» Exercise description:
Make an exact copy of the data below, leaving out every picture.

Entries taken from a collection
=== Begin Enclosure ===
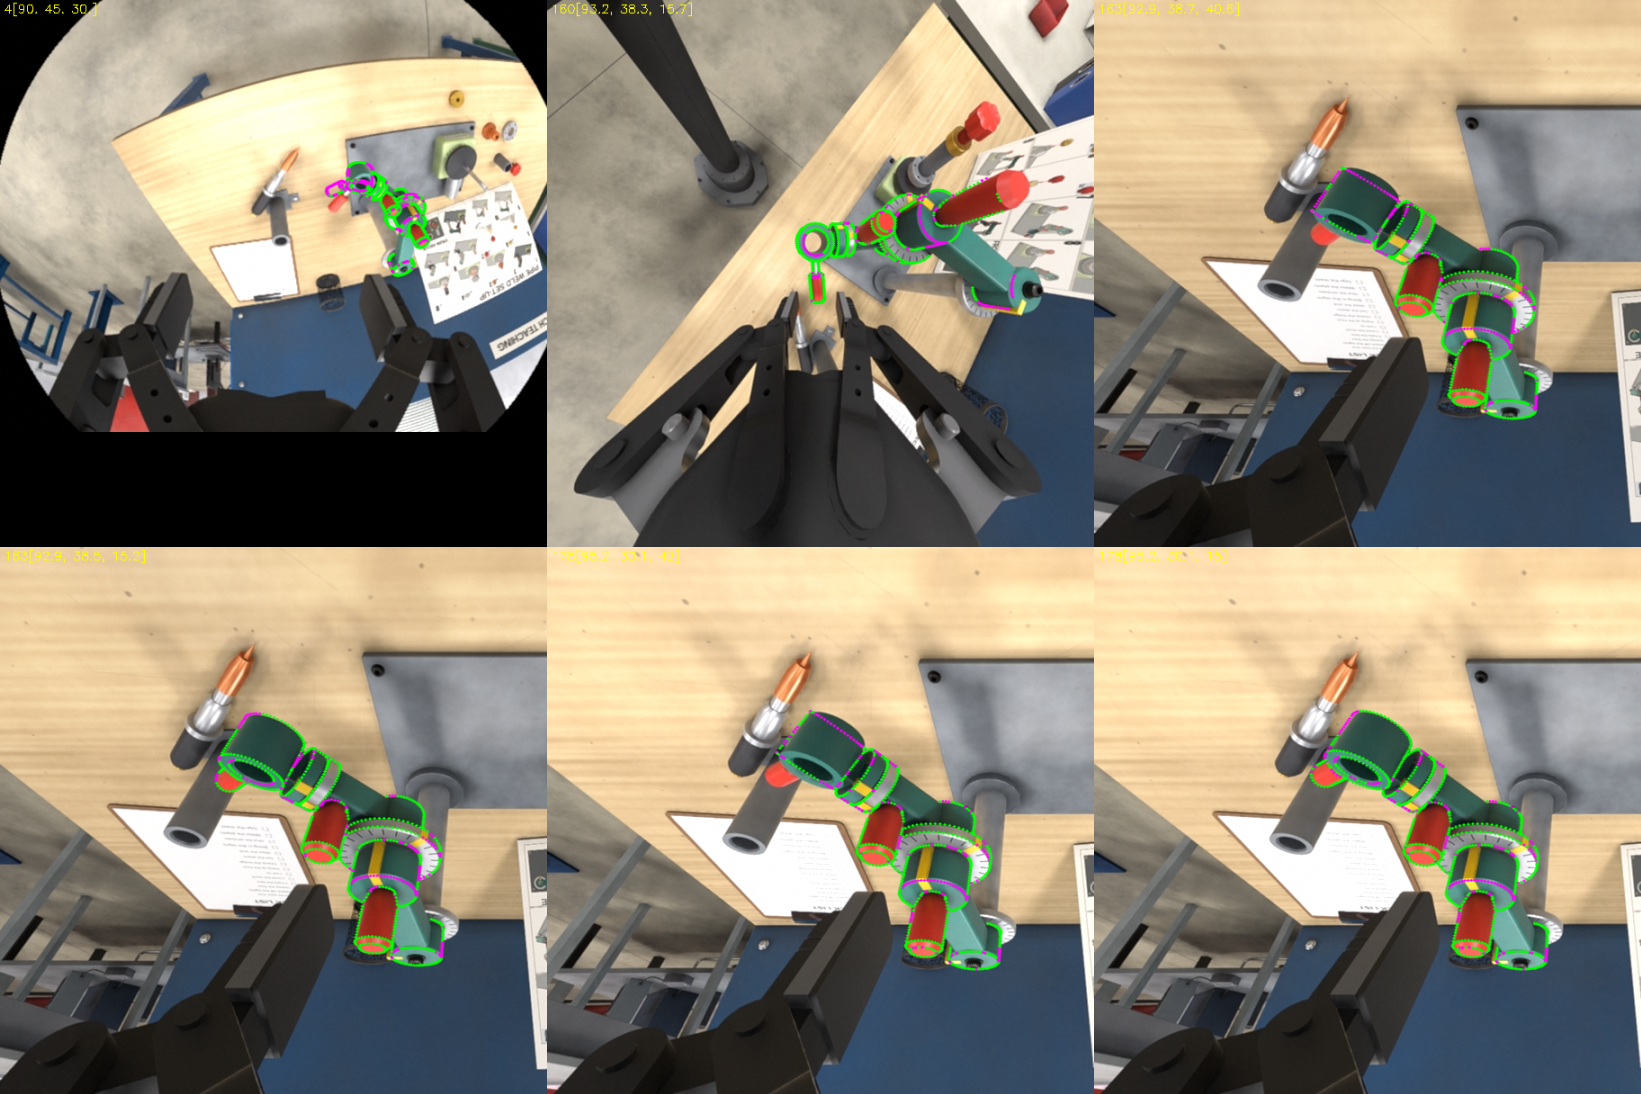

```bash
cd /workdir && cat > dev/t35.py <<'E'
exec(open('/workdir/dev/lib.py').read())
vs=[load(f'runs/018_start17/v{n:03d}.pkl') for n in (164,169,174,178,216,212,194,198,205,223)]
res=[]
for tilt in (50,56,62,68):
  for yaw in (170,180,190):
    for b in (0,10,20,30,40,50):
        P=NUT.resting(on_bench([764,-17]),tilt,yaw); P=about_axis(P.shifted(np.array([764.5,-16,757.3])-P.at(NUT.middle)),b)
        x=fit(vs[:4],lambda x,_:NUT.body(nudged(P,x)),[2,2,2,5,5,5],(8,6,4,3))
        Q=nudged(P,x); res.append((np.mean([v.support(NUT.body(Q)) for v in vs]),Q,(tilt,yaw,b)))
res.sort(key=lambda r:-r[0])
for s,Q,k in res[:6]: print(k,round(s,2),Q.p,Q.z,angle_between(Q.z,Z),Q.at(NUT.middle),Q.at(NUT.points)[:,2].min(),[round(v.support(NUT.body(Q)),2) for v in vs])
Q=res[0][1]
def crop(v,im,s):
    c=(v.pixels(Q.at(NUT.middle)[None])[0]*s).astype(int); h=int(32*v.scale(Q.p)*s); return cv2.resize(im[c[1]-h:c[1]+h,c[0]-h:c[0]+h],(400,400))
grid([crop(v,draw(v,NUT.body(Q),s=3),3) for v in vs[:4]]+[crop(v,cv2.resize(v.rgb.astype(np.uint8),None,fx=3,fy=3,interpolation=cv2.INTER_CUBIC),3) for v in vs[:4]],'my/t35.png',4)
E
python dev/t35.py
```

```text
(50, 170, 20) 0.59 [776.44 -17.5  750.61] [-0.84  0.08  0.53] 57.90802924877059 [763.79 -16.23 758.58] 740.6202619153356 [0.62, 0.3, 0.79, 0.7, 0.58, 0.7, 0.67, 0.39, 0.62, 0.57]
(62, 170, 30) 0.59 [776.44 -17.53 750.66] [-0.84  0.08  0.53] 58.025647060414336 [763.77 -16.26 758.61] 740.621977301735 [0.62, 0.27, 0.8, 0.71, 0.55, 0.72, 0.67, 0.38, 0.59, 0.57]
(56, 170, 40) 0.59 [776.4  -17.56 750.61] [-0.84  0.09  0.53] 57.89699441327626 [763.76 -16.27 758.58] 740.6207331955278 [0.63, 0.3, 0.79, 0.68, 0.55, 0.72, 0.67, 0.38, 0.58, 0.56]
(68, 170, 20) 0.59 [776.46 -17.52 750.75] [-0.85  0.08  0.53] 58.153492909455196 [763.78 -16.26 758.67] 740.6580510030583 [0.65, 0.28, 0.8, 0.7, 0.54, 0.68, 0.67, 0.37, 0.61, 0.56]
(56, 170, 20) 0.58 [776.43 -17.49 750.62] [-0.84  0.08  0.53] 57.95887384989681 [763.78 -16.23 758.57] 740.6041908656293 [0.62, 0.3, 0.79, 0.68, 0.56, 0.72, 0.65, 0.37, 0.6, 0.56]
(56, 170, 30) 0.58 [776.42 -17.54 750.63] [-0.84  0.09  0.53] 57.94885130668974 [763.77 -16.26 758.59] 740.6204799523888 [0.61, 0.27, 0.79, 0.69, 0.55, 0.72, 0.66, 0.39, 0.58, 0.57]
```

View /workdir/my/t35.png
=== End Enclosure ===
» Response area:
```bash
cd /workdir && cat > dev/t35.py <<'E'
exec(open('/workdir/dev/lib.py').read())
vs=[load(f'runs/018_start17/v{n:03d}.pkl') for n in (164,169,174,178,216,212,194,198,205,223)]
res=[]
for tilt in (50,56,62,68):
  for yaw in (170,180,190):
    for b in (0,10,20,30,40,50):
        P=NUT.resting(on_bench([764,-17]),tilt,yaw); P=about_axis(P.shifted(np.array([764.5,-16,757.3])-P.at(NUT.middle)),b)
        x=fit(vs[:4],lambda x,_:NUT.body(nudged(P,x)),[2,2,2,5,5,5],(8,6,4,3))
        Q=nudged(P,x); res.append((np.mean([v.support(NUT.body(Q)) for v in vs]),Q,(tilt,yaw,b)))
res.sort(key=lambda r:-r[0])
for s,Q,k in res[:6]: print(k,round(s,2),Q.p,Q.z,angle_between(Q.z,Z),Q.at(NUT.middle),Q.at(NUT.points)[:,2].min(),[round(v.support(NUT.body(Q)),2) for v in vs])
Q=res[0][1]
def crop(v,im,s):
    c=(v.pixels(Q.at(NUT.middle)[None])[0]*s).astype(int); h=int(32*v.scale(Q.p)*s); return cv2.resize(im[c[1]-h:c[1]+h,c[0]-h:c[0]+h],(400,400))
grid([crop(v,draw(v,NUT.body(Q),s=3),3) for v in vs[:4]]+[crop(v,cv2.resize(v.rgb.astype(np.uint8),None,fx=3,fy=3,interpolation=cv2.INTER_CUBIC),3) for v in vs[:4]],'my/t35.png',4)
E
python dev/t35.py
```

```text
(50, 170, 20) 0.59 [776.44 -17.5  750.61] [-0.84  0.08  0.53] 57.90802924877059 [763.79 -16.23 758.58] 740.6202619153356 [0.62, 0.3, 0.79, 0.7, 0.58, 0.7, 0.67, 0.39, 0.62, 0.57]
(62, 170, 30) 0.59 [776.44 -17.53 750.66] [-0.84  0.08  0.53] 58.025647060414336 [763.77 -16.26 758.61] 740.621977301735 [0.62, 0.27, 0.8, 0.71, 0.55, 0.72, 0.67, 0.38, 0.59, 0.57]
(56, 170, 40) 0.59 [776.4  -17.56 750.61] [-0.84  0.09  0.53] 57.89699441327626 [763.76 -16.27 758.58] 740.6207331955278 [0.63, 0.3, 0.79, 0.68, 0.55, 0.72, 0.67, 0.38, 0.58, 0.56]
(68, 170, 20) 0.59 [776.46 -17.52 750.75] [-0.85  0.08  0.53] 58.153492909455196 [763.78 -16.26 758.67] 740.6580510030583 [0.65, 0.28, 0.8, 0.7, 0.54, 0.68, 0.67, 0.37, 0.61, 0.56]
(56, 170, 20) 0.58 [776.43 -17.49 750.62] [-0.84  0.08  0.53] 57.95887384989681 [763.78 -16.23 758.57] 740.6041908656293 [0.62, 0.3, 0.79, 0.68, 0.56, 0.72, 0.65, 0.37, 0.6, 0.56]
(56, 170, 30) 0.58 [776.42 -17.54 750.63] [-0.84  0.09  0.53] 57.94885130668974 [763.77 -16.26 758.59] 740.6204799523888 [0.61, 0.27, 0.79, 0.69, 0.55, 0.72, 0.66, 0.39, 0.58, 0.57]
```

View /workdir/my/t35.png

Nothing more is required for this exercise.